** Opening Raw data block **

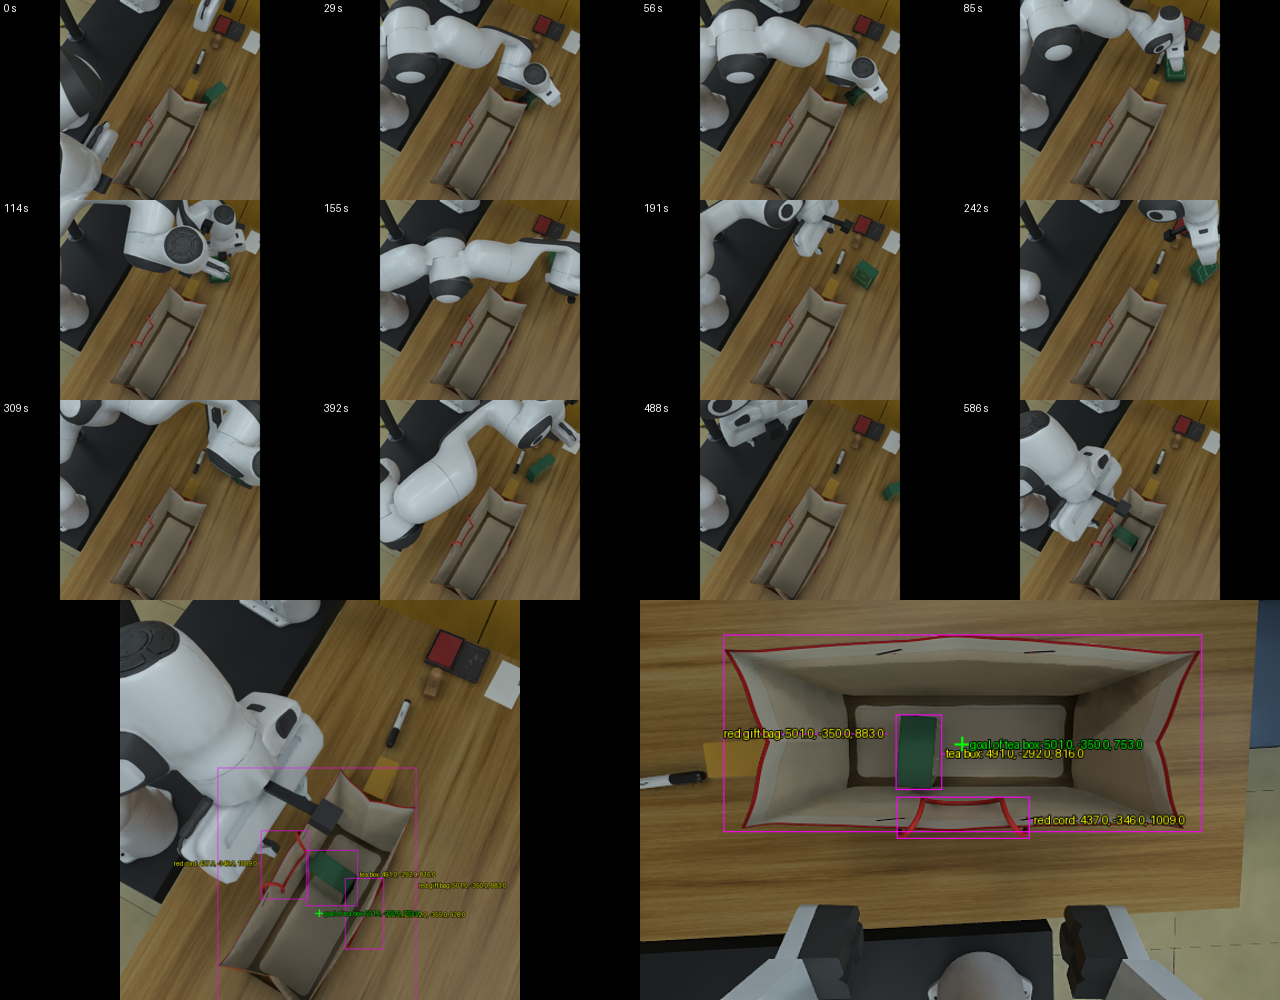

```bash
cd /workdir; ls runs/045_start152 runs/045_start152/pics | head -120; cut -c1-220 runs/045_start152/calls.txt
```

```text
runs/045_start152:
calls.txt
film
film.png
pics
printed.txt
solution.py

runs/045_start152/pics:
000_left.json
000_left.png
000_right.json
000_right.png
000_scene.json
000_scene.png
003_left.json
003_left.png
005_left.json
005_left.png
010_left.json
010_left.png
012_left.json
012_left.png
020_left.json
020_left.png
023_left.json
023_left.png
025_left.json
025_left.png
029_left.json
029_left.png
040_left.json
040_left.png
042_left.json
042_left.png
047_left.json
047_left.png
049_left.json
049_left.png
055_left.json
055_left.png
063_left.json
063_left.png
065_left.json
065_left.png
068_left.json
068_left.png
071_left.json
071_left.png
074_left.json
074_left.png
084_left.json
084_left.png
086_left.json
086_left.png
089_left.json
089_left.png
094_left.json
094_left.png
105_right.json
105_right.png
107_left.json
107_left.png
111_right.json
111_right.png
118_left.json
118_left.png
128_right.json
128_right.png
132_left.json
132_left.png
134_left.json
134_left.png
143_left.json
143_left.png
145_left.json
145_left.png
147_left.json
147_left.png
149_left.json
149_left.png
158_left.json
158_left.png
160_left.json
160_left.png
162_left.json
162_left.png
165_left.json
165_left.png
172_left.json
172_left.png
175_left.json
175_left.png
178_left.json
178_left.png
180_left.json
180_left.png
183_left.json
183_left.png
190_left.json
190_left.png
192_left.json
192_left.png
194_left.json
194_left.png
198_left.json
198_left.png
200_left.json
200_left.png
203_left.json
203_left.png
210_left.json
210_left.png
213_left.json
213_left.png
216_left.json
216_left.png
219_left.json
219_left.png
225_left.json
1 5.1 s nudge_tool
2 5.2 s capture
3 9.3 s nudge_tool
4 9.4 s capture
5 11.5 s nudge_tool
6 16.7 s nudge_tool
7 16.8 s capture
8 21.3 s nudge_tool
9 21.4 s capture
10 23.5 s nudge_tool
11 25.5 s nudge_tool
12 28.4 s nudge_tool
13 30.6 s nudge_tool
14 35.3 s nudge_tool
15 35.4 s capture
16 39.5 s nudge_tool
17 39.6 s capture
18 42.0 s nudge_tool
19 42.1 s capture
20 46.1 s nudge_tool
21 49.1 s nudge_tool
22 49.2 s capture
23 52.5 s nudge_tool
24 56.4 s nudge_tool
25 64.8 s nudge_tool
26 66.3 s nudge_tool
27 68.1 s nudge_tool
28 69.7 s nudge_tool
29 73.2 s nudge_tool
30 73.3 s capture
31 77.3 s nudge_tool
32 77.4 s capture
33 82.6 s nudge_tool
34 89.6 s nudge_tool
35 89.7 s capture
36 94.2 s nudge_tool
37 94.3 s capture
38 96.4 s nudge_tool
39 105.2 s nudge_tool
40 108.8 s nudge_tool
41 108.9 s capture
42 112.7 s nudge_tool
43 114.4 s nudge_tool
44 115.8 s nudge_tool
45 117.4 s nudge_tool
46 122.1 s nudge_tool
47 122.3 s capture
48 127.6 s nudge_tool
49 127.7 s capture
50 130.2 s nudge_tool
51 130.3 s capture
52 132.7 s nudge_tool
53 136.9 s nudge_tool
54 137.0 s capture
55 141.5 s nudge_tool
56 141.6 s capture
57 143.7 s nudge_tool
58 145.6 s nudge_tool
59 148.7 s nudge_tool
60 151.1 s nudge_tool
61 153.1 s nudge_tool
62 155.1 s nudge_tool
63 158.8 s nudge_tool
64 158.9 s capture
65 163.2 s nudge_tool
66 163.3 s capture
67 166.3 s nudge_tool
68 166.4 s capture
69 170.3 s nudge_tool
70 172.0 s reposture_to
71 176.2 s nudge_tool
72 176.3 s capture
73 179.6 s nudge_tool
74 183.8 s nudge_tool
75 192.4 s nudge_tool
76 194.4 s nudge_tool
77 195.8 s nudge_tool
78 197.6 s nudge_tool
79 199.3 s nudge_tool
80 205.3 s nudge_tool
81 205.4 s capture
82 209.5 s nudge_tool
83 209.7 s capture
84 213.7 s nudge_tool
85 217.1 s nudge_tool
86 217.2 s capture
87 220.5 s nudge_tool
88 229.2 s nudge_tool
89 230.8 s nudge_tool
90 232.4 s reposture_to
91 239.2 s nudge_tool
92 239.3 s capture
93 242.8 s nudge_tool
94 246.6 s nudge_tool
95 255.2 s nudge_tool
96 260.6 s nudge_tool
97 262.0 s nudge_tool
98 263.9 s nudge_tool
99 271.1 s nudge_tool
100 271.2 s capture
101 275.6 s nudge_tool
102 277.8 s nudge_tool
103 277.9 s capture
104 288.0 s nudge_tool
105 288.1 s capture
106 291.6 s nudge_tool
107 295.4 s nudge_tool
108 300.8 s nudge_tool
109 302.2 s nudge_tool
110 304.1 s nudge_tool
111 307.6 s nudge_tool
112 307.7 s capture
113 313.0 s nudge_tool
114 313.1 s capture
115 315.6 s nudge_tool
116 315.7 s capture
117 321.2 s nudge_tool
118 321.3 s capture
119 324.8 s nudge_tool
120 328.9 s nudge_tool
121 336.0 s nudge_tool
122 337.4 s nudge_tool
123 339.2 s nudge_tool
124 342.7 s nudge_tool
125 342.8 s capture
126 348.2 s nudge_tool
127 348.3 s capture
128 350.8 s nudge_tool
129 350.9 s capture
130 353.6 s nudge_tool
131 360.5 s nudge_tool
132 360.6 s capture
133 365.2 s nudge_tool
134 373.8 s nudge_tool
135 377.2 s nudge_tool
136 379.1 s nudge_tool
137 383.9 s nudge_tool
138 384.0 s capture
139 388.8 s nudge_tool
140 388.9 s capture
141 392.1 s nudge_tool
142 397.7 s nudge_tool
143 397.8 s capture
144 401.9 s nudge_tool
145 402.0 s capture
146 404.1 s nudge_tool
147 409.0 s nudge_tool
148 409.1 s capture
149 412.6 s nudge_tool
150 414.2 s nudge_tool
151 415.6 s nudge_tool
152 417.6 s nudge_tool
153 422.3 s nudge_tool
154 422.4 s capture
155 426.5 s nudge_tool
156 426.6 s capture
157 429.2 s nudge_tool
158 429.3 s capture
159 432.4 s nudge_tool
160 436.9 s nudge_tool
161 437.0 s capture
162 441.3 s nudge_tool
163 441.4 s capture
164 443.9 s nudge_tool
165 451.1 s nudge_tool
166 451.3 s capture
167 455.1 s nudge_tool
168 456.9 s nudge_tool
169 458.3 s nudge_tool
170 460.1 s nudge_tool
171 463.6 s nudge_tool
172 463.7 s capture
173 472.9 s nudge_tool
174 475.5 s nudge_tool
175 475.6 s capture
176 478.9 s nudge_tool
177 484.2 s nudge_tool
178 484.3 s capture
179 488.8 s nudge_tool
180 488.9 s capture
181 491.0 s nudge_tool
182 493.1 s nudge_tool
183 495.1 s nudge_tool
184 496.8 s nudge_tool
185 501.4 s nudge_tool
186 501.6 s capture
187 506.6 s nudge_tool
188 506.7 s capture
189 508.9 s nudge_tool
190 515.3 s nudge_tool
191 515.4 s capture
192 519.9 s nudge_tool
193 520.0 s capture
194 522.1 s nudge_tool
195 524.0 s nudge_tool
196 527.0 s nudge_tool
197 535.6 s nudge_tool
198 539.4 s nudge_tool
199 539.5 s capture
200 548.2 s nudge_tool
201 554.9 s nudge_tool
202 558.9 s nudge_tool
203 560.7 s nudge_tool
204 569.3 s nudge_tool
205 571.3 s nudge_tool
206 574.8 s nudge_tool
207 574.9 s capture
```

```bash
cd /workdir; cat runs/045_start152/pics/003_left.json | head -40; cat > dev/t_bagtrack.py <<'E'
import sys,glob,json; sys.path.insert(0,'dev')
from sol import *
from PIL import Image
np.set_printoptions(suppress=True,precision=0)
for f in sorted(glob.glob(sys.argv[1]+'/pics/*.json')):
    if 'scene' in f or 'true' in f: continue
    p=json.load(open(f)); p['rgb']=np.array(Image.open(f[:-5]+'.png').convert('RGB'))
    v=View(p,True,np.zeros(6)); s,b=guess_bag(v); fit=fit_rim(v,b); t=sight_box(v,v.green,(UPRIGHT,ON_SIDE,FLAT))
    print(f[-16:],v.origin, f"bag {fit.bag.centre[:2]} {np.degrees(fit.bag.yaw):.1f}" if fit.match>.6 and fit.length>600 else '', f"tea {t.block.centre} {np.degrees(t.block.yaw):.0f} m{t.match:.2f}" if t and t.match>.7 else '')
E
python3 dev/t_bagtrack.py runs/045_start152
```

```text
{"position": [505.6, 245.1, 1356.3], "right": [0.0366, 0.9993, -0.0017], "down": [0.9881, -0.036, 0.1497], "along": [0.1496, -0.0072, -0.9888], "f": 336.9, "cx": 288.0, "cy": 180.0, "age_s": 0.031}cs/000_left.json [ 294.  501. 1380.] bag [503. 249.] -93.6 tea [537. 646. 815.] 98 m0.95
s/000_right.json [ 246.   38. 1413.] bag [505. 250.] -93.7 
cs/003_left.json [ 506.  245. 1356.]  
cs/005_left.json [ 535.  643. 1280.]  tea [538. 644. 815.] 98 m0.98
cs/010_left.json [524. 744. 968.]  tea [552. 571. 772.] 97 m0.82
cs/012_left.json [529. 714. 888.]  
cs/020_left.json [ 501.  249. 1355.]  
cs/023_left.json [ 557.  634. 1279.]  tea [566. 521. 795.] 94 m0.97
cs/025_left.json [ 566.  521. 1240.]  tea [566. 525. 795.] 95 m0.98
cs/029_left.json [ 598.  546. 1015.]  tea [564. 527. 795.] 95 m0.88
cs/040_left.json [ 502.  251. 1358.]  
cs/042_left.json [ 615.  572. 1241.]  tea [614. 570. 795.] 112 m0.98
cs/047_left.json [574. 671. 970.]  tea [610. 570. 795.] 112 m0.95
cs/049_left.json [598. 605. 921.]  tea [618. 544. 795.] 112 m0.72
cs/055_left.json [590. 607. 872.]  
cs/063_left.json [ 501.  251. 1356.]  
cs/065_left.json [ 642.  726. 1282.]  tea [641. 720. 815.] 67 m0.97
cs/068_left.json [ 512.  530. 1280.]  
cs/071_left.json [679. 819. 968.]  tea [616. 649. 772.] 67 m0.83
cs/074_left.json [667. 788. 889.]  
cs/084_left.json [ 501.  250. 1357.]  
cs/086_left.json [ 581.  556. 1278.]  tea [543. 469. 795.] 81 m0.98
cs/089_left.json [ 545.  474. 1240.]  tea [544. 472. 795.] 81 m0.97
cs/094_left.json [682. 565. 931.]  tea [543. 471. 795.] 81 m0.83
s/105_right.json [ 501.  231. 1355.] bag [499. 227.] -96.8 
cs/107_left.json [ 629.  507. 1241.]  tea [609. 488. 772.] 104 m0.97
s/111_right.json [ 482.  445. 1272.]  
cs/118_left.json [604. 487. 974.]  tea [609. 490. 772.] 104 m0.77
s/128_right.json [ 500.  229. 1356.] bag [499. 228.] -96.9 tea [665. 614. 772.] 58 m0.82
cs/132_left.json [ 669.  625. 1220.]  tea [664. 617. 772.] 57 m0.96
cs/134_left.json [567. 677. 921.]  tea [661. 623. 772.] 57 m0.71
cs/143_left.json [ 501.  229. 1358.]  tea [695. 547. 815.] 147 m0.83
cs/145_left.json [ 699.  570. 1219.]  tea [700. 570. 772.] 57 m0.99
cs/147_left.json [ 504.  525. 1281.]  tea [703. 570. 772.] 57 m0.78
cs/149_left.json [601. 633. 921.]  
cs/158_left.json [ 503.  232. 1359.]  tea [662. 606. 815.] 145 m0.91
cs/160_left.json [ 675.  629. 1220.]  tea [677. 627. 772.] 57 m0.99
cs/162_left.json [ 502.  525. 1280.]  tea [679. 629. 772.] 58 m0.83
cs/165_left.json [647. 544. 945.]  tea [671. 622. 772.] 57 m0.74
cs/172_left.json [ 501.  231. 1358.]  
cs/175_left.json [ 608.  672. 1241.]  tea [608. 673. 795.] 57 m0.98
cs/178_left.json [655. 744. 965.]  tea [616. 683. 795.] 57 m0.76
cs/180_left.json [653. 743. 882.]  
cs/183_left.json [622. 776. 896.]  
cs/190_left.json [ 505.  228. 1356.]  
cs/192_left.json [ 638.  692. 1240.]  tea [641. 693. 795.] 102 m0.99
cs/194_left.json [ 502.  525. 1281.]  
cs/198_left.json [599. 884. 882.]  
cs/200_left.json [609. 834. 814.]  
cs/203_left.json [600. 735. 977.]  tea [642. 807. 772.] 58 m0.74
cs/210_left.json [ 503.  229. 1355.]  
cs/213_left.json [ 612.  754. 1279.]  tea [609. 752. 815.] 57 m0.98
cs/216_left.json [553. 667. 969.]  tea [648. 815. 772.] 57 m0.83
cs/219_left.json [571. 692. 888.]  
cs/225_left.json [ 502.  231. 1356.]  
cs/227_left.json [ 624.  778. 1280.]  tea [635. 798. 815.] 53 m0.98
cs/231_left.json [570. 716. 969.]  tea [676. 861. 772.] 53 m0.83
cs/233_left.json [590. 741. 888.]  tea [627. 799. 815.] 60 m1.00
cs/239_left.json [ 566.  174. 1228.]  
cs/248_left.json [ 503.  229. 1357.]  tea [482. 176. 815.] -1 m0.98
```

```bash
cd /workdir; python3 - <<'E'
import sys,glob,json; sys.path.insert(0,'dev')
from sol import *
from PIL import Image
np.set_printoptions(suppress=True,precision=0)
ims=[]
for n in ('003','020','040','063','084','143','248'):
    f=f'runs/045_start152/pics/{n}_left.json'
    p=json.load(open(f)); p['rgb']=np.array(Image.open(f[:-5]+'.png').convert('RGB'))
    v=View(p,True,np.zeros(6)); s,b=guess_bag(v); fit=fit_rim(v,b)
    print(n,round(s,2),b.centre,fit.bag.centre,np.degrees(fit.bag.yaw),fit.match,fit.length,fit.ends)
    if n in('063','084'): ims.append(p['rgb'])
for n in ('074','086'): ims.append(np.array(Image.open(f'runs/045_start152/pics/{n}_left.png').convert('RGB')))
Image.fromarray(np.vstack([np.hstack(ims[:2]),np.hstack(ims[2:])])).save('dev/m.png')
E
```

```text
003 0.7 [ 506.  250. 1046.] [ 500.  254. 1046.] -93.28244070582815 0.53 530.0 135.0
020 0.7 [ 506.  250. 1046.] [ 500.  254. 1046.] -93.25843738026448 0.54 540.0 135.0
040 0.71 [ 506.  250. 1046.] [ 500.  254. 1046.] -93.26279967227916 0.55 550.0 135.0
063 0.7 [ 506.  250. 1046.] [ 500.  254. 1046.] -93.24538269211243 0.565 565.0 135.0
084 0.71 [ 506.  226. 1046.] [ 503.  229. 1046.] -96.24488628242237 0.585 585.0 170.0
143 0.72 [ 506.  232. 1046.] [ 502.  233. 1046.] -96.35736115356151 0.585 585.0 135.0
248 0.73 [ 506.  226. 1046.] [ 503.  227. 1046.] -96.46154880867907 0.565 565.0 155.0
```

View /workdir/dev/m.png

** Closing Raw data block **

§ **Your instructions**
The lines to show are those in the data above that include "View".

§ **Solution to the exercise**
    v=View(p,True,np.zeros(6)); s,b=guess_bag(v); fit=fit_rim(v,b); t=sight_box(v,v.green,(UPRIGHT,ON_SIDE,FLAT))
    v=View(p,True,np.zeros(6)); s,b=guess_bag(v); fit=fit_rim(v,b)
View /workdir/dev/m.png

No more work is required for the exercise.